LeNoir писал(а):
Но если Майки не знает, почему Лали выбрала его, то автор-то знает? Так почему?
Citron-El писал(а):
О да, автор знает))
У этой истории есть пара.
А вот и пара!
Сайд-стори к эпизодам
"Запретные темы" и
"Сhild of promise"Название:
Eulalie1.Элла – Лали – Лили – Загадка моя – Meuh koosh leuh.
Хотя ты молчишь, я слышу весну и колокола.
Весенние колокола звенят, когда смотрю на тебя.
Элли – Лали – Лили – Любовь моя – Ты слышишь колокола?
Хотя ты молчишь, я вижу, как розовеет твое лицо.
Твое лицо розовеет, когда я смотрю на тебя.
Элли – Лали – Лили – Не медли – Колокола звенят!
Только скажи, и этой весной я дам тебе свое имя,
Как давно уж отдал свое сердце. Не молчи!
Не молчи – Элли – Лали – Лили – Загадка моя...
Его руки дрожали, и он не поднимал их от клавиш. Последняя нота, стихая, вытащила из него душу. Клавиши были цвета слоновой кости, гладкие и светлые – как её кожа. Он с ужасом подумал о кольце в кармане своего жилета. Он не посмеет дотронуться до неё потными, дрожащими руками. Если, конечно, она скажет "да".
Если она вообще хоть что-то скажет.
Песни – нет, они не лгут, но всё приукрашивают. Он не слышал весенних колоколов. Он слышал только своё тяжелое дыхание, а еще – голос жалкого труса. Этот голос постоянно твердил: "Без шансов, Майк. Она может выйти за миллионера. Она слишком хороша для тебя. " Быть может – чистая правда. Скорее всего так. Но он не был трусом.
– Что такое "макушла"? – спросила она. – Что-то ирландское?
– Это значит, что мое сердце бьется для тебя.
Она улыбнулась.
– Это неправда, Майки.
Майки.
Детское имя.
Это должно было означать: "Тебе всего семнадцать, и я люблю тебя как брата, и я прощаю тебя, хоть ты и болван, и мне жаль тебя, поэтому я сделаю вид, что не слышала твоей глупой песенки". Он решил застрелиться. Впрочем, это в нем жалкий трус говорил. Лучше сбежать из дому. Уйти на войну! Завтра же.
Почему, черт побери, Америка ни с кем не воюет?
Придется ехать в Европу.
Придется...
– Твоей семье это не понравится, Майки.
– Что? – он в изумлении поднял глаза.
В ней всегда было что-то загадочное. Не только в обыденном смысле – сирота без прошлого. Она мало могла рассказать о себе в пять лет, когда война лишила её семьи.
Сама её красота вызывала чувство невероятного. У него перехватывало дыхание, когда он позволял себе подолгу смотреть – ладно, скорее тайком глазеть – на её губы, изогнутые, как древко лука, и лицо, будто выточенное из слоновой кости, и волосы, напоминающие цветом пламя, если смотреть на него сквозь бокал с красным вином.

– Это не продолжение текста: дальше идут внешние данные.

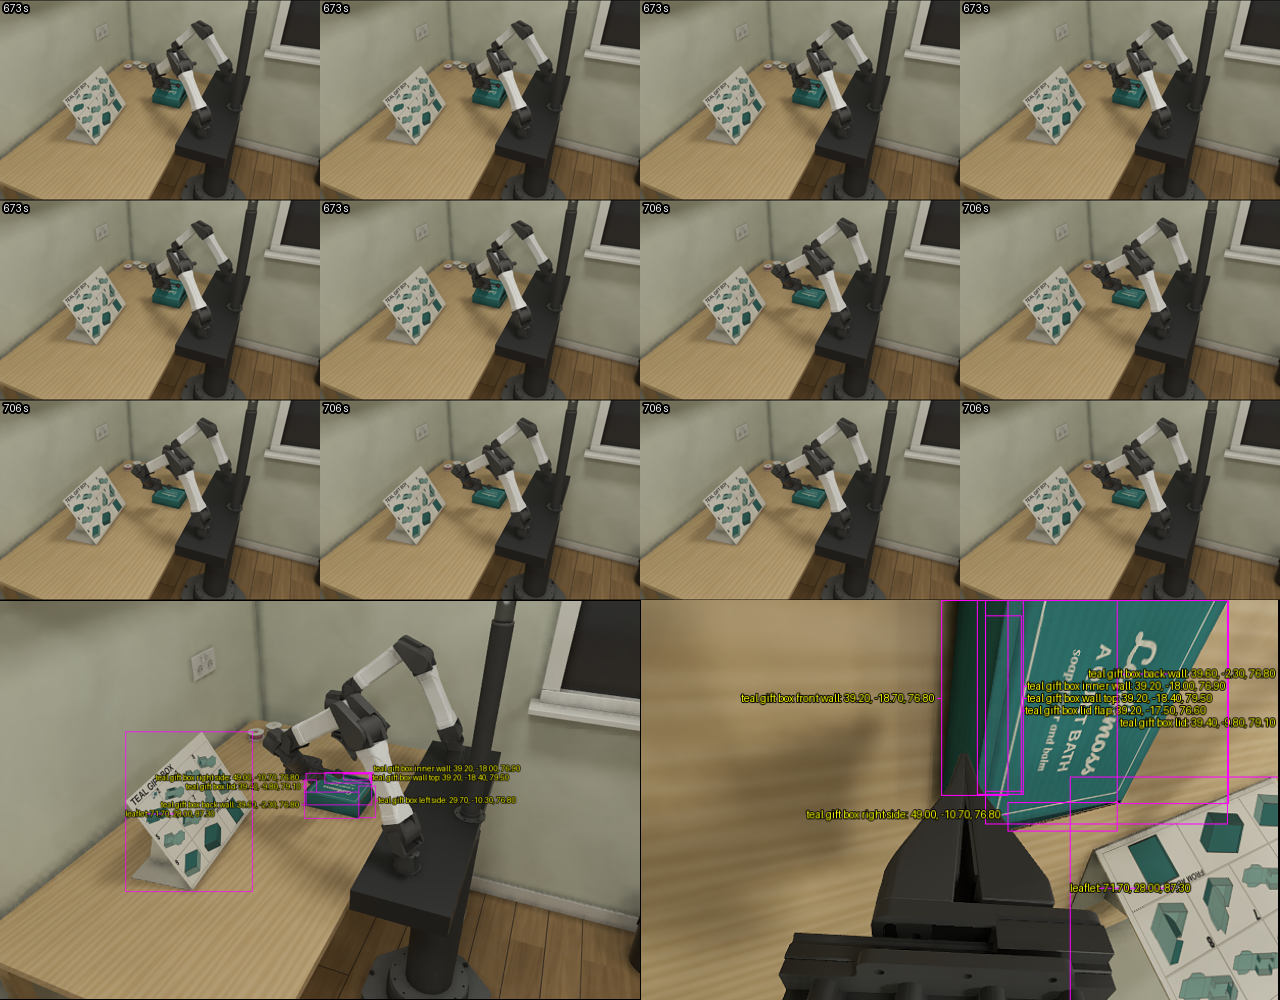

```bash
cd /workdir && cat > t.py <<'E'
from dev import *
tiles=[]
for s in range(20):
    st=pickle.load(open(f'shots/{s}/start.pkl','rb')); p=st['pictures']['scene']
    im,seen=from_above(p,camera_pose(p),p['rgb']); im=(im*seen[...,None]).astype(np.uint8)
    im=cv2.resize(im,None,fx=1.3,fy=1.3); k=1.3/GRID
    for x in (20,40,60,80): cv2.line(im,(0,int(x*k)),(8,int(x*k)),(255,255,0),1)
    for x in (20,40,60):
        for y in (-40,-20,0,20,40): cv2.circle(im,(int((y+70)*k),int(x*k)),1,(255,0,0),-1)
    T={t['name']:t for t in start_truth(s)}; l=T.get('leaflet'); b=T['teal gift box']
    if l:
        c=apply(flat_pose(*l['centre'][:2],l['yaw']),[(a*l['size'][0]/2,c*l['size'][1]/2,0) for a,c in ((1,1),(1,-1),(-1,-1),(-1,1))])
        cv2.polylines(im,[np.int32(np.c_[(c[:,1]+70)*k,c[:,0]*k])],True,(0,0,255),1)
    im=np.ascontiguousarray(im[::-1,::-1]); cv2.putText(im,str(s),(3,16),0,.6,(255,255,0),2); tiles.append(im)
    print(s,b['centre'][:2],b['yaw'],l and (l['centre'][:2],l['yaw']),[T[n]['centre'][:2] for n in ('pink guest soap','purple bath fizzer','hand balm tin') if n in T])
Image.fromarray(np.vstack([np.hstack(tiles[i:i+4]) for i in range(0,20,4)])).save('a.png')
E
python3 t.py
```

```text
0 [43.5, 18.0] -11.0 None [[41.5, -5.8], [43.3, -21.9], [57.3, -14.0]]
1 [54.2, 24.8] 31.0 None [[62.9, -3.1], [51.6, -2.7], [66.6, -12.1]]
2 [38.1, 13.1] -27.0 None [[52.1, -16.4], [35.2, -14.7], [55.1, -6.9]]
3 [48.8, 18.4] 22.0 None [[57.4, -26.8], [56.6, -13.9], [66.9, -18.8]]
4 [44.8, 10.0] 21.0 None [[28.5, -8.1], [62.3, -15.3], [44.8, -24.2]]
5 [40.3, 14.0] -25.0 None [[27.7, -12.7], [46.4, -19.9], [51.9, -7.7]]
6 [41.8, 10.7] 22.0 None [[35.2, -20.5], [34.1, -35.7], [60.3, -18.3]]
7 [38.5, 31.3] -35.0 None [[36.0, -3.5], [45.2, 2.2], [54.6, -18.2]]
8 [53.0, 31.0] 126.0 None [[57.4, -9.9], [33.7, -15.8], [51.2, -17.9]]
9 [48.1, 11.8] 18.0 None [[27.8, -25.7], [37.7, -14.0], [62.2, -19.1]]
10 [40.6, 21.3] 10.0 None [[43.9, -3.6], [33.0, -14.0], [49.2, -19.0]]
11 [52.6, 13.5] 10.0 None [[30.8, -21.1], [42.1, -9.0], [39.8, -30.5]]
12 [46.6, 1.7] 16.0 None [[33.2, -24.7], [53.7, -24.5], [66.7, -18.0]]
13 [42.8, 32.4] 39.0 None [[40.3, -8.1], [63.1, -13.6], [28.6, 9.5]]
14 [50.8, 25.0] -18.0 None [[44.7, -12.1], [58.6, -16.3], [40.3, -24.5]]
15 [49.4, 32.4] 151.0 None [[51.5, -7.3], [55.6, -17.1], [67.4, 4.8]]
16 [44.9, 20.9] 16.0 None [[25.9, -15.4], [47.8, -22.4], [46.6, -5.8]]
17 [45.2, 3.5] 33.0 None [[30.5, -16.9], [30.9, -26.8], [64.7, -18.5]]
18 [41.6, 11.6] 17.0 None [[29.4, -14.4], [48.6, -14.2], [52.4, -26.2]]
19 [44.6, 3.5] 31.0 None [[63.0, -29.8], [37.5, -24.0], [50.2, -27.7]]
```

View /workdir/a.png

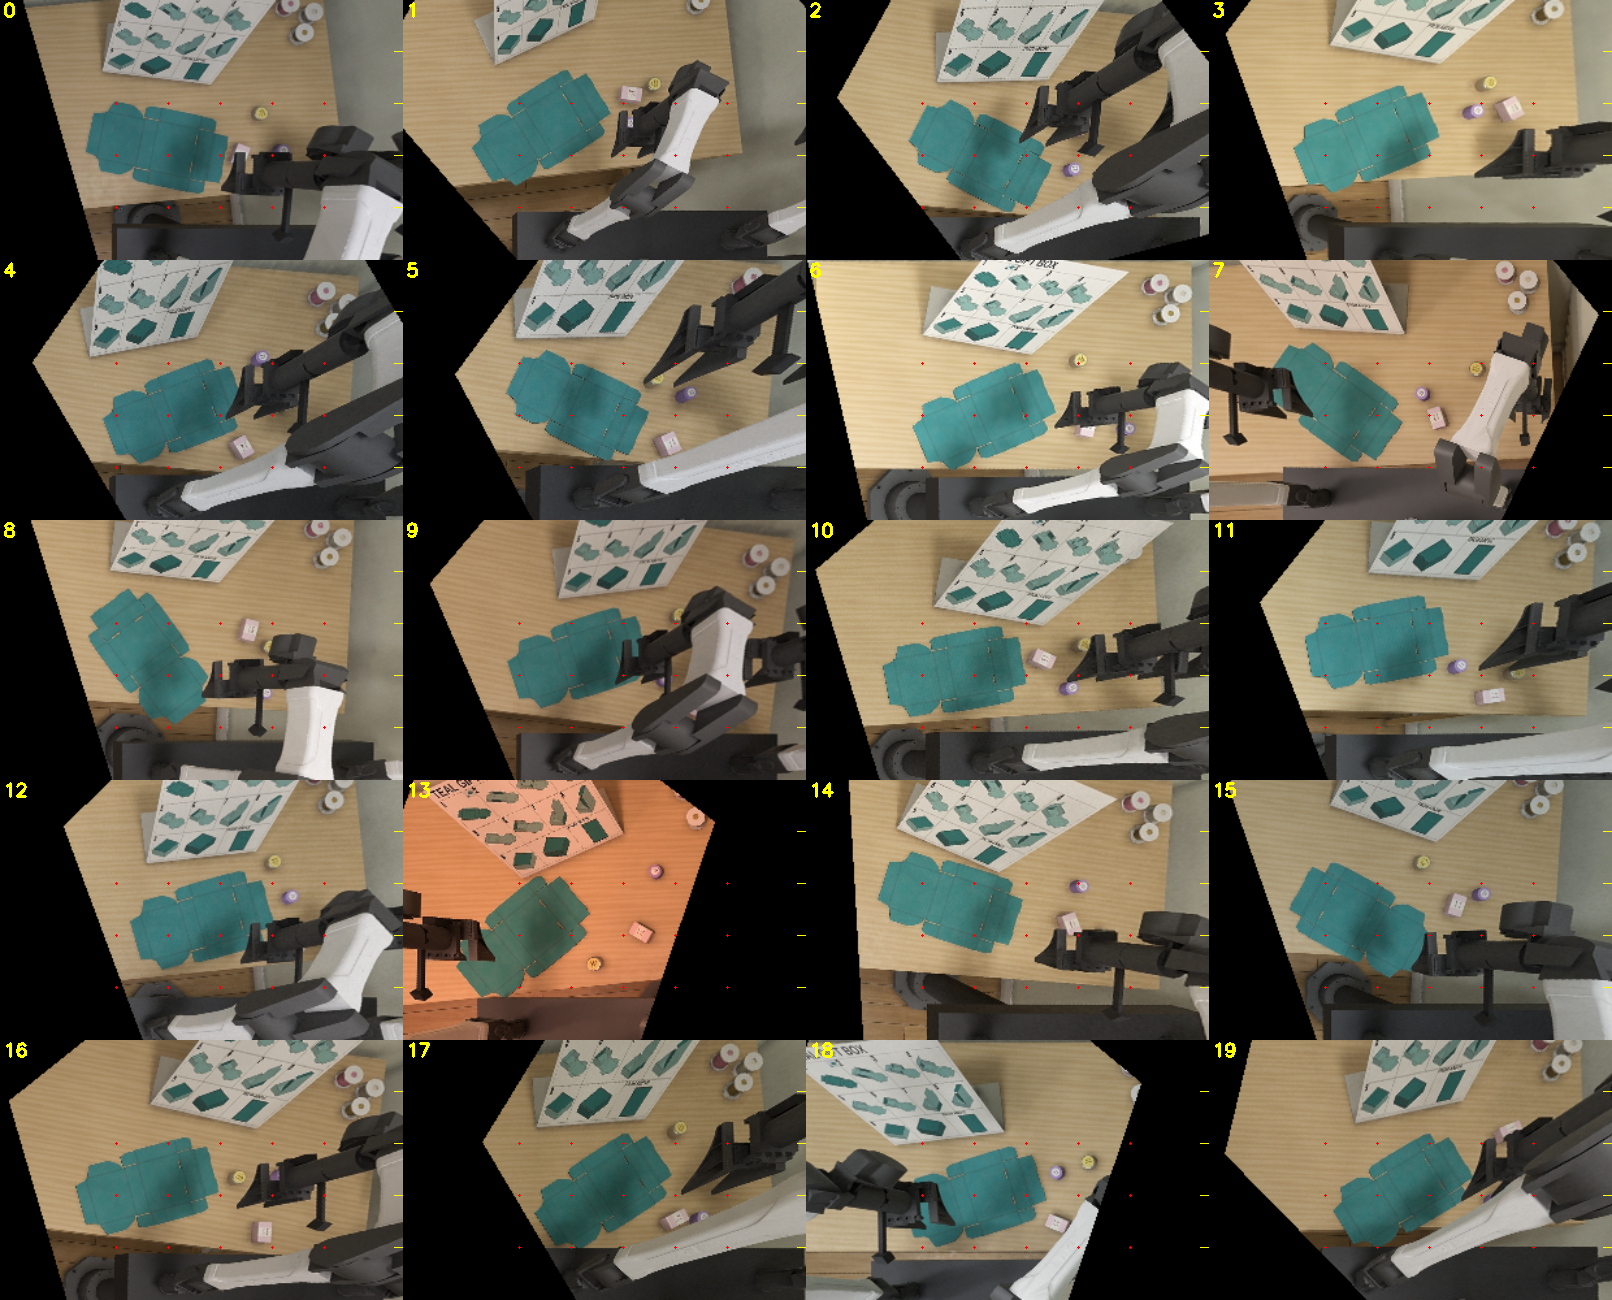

Она была словно из другого мира. Её голос был пленительно мягким, глубоким, чуть хрипловатым – от него по коже бежали мурашки. А светлые голубые глаза, когда не прятались за медными ресницами, казались не по возрасту холодными и спокойными.
Он с легкостью поверил бы, что она умеет читать мысли.
– Элали, я не хочу жить без тебя. Я – я лучше пойду.
– Майки, – позвала она, и её ресницы опустились. Она снова занялась вышивкой на скатерти. – Грех так говорить. И ты знаешь, я ненавижу войну. Так что, не вздумай.
В уголках её губ пряталась улыбка. Щеки заливались румянцем. Он почувствовал слабость в ногах. Нетвердым шагом приблизившись к её креслу, он опустился на колени.
Может быть,"Майки" означало что-то еще.
– Ты можешь жить без меня. Ты
будешь жить без меня, если придется. Потому что ты сильный и храбрый. Что до колоколов – рановато, сам знаешь. И как я сказала, твоей семье это не понравится.
Она коснулась его щеки, гладкой и пока что незнакомой с лезвием бритвы. Нежно очертила линию скулы кончиками пальцев. Его будто молния в живот ударила.
– Мне всё равно, Лали! – он наклонился к ней, вцепившись в подлокотник. – Скажи, что ты выйдешь за меня... Скажи... Нет – стой. Я сейчас... – он в панике проверял карманы один за другим. – Иисус, Мария, Иосиф, да где же оно?
Она тихо рассмеялась.
– Оно тебе не нужно, Майки. Песни достаточно. Я выйду за тебя. Если ты захочешь – клянусь, выйду. Но не этой весной. И не следующей.
От её голоса, от этих слов у него закружилась голова. Клятва. Она дала ему клятву. От неё пахло миндальным мылом и хлопком. Её руки были нежными и прохладными. Одной она гладила его по щеке, другую он целовал – пальцы, ладонь, запястье...
– Когда, Лали? Когда?
– Когда-нибудь, Майки.
Кольцо так и не нашлось. Все-таки он был болваном. Он боялся, что она нарушит слово. Он бы не осудил её. Каждый год к ней сватались мужчины, которые были красивее его и в тысячу раз богаче. Он ничего не мог предложить ей кроме имени.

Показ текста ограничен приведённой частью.